La loi Hôpital-Patient-Santé-Territoire (HPST) comportait pourtant dans son intitulé le mot « territoire ». Aussi il est inconcevable que le cahier des charges n'associe pas les deux problématiques. Si un maillage du territoire était défini, par exemple par la DATAR ou le commissariat général à l'égalité des territoires, les élus locaux pourraient s'en prévaloir pour obtenir un label de l'ARS ou pour obtenir un financement.
Pour les territoires ruraux il faut mettre en oeuvre tous les leviers. Je n'ai pas voté la loi HPST. La ministre nous avait alors assuré que les hôpitaux ruraux seraient préservés : il n'en a rien été. On a sacrifié de nombreux lits de soins de suite, de rééducation et de médecine. La notion de « maillage territorial » a été vidée de son sens. La tarification à l'activité (T2A) a provoqué le départ des patients dans les CHU. Or le lien avec les familles est primordial.

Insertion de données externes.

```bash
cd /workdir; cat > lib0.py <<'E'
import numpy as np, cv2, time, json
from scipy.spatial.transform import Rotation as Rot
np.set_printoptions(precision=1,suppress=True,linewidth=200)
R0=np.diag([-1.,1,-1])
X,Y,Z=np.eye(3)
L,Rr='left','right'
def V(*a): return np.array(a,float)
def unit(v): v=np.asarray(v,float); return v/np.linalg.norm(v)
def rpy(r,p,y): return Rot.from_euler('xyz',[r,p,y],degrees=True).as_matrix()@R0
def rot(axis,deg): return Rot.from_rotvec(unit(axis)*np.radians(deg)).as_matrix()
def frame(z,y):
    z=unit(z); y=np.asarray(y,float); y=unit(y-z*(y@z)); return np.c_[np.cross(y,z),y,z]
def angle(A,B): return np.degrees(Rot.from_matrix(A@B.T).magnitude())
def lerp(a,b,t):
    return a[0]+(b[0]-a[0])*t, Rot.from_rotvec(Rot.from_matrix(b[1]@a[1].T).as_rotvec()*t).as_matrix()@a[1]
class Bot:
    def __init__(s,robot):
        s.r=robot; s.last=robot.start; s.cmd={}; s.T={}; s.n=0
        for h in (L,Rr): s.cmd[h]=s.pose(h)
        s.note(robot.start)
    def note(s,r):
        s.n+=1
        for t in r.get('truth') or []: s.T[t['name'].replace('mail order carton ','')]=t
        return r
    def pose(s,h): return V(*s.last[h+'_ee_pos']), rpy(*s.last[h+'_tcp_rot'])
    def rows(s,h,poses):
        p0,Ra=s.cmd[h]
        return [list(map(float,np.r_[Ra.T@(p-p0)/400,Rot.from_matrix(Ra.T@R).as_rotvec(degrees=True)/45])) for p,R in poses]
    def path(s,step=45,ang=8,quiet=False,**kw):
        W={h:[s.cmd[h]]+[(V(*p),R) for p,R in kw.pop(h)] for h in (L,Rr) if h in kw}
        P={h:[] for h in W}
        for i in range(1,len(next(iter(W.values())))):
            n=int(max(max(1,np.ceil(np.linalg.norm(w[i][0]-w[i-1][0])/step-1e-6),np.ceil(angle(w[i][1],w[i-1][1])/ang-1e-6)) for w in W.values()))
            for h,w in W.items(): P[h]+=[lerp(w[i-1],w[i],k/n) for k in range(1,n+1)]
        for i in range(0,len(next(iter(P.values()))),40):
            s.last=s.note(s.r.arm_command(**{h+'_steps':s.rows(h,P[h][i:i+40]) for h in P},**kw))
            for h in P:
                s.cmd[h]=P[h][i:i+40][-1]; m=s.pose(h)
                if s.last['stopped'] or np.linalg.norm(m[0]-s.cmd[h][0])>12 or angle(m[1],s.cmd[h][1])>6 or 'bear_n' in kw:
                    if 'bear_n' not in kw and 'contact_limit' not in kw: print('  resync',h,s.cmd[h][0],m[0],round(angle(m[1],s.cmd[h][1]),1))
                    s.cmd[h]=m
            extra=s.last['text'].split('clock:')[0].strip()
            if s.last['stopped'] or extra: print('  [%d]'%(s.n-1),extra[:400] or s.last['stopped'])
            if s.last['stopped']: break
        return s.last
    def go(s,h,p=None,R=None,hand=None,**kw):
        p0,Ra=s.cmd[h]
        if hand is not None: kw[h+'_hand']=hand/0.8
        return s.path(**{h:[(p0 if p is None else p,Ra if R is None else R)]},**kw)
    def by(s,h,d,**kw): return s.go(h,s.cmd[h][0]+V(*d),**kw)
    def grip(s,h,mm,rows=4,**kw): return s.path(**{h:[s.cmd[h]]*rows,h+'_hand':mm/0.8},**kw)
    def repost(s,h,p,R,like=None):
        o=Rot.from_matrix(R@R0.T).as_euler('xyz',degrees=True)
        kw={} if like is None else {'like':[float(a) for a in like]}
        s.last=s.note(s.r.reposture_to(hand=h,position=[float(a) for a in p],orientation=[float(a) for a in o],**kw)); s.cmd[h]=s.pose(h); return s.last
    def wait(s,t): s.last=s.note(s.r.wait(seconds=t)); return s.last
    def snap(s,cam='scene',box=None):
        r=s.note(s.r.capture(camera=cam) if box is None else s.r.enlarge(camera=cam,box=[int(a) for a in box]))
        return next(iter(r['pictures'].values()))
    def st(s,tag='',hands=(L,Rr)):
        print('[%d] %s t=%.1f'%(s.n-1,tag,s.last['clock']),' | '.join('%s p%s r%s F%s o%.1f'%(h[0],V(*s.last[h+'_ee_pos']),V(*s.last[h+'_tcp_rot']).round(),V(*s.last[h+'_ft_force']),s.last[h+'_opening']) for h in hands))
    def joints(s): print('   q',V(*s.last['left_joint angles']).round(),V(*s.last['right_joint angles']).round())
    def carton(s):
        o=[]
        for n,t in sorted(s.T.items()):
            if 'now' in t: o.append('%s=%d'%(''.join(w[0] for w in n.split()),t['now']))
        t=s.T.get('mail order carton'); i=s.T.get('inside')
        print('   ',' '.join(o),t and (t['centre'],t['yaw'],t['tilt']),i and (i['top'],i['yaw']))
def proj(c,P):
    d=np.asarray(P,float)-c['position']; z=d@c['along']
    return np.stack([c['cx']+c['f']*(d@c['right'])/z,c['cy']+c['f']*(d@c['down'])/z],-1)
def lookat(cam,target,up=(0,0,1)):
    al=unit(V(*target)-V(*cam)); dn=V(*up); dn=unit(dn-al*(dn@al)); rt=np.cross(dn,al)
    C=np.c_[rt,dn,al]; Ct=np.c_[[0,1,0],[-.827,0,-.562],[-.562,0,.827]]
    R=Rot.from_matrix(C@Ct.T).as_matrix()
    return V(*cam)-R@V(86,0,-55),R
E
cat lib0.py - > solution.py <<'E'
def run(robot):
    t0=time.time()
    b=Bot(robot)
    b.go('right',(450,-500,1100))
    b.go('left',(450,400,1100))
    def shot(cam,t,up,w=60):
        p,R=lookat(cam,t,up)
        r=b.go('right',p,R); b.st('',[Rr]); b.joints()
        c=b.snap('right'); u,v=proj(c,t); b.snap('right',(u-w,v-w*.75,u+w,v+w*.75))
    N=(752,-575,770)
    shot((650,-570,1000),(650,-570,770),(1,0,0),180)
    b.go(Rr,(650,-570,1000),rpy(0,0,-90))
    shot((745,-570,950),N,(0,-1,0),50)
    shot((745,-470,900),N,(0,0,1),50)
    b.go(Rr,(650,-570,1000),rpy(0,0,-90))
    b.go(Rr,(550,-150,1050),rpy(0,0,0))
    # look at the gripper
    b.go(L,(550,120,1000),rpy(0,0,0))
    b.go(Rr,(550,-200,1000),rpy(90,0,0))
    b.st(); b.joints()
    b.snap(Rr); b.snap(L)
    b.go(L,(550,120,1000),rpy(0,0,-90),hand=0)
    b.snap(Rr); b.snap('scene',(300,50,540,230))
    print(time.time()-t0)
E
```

Comment les recevoir ? Les maisons de santé comme les hôpitaux locaux, devenus des Ehpad, ne peuvent faire face. Dans le cas que j'évoquais, la maison de santé a été construite dans l'enceinte de l'hôpital, afin de mutualiser les ressources, le médecin de garde pouvant s'appuyer sur les infirmières ou la pharmacie de l'hôpital.
Enfin il est indispensable que le raccordement au haut-débit soit une priorité, dans la mesure où les projets correspondent au maillage et respectent le cahier des charges commun aux deux ministères. Il faut y consacrer des financements spécifiques. Certes les locaux de télémédecine sont raccordés à l'ADSL. Mais est-ce suffisant si le sort d'un patient cardiaque est suspendu à l'envoi de son électrocardiogramme au CHU ? Commençons par un maillage de premier niveau, avant d'en étendre les ramifications. Il appartient à votre ministère de le définir. Réussissons la deuxième génération de maisons de santé, car il existe une volonté d'aboutir.
M. Charles Revet . - Madame la ministre pourriez-vous nous apporter des indications sur votre politique en matière d'urbanisme ?
Mme Cécile Duflot, ministre . - Je vous répondrai en présentant le calendrier législatif de mon ministère. Deux projets de loi sont en préparation. Une loi-cadre sur l'urbanisme et le logement tout d'abord. La concertation a commencé ; elle concernera les règles d'urbanisme, clarifiera l'articulation entre les différents schémas d'urbanisme et d'aménagement du territoire tandis que la question des PLU sera sans doute insérée dans le texte sur la décentralisation. Plusieurs lois seront actualisées à cette occasion : la loi de 1989 sur les rapports entre propriétaires et locataires, afin d'avancer dans le sens d'un encadrement des loyers ; la loi de 1970, dite loi Hoguet, sur les professionnels de l'immobilier, pour renforcer notamment les exigences en terme de formation et de qualification, souhait partagé par les professionnels eux-mêmes car la concurrence a abouti ces dernières années à une dégradation de la qualité des prestations ; ou encore la loi de 1965 sur les copropriétés qui a beaucoup vieilli et contient des règles de vote archaïques, sources de blocages. Je suis heureux de la collaboration entre mes services et ceux de la ministre de la justice sur ce dernier point. Ce texte très riche sera transmis au Conseil d'État au mois d'avril et devrait être examiné en Conseil des ministres au mois de juin, puis soumis au Parlement à l'été ou en automne.
Le second projet de loi concerne le très haut débit. Il aura pour objet les services publics, leur mutualisation et une nouvelle articulation territoriale. Il pourrait devenir un des titres de la loi sur la décentralisation, tant le sujet de l'égalité des territoires nourrit de fortes attentes sur tous les bancs, aussi bien à l'Assemblée nationale qu'au Sénat, tandis que le calendrier législatif est très chargé. Les élus ruraux, mais pas seulement, sont attachés à cette réflexion. Ainsi toutes les questions d'urbanisme, d'égalité des territoires et de logement seront traitées dans leur ensemble avant la fin de l'année.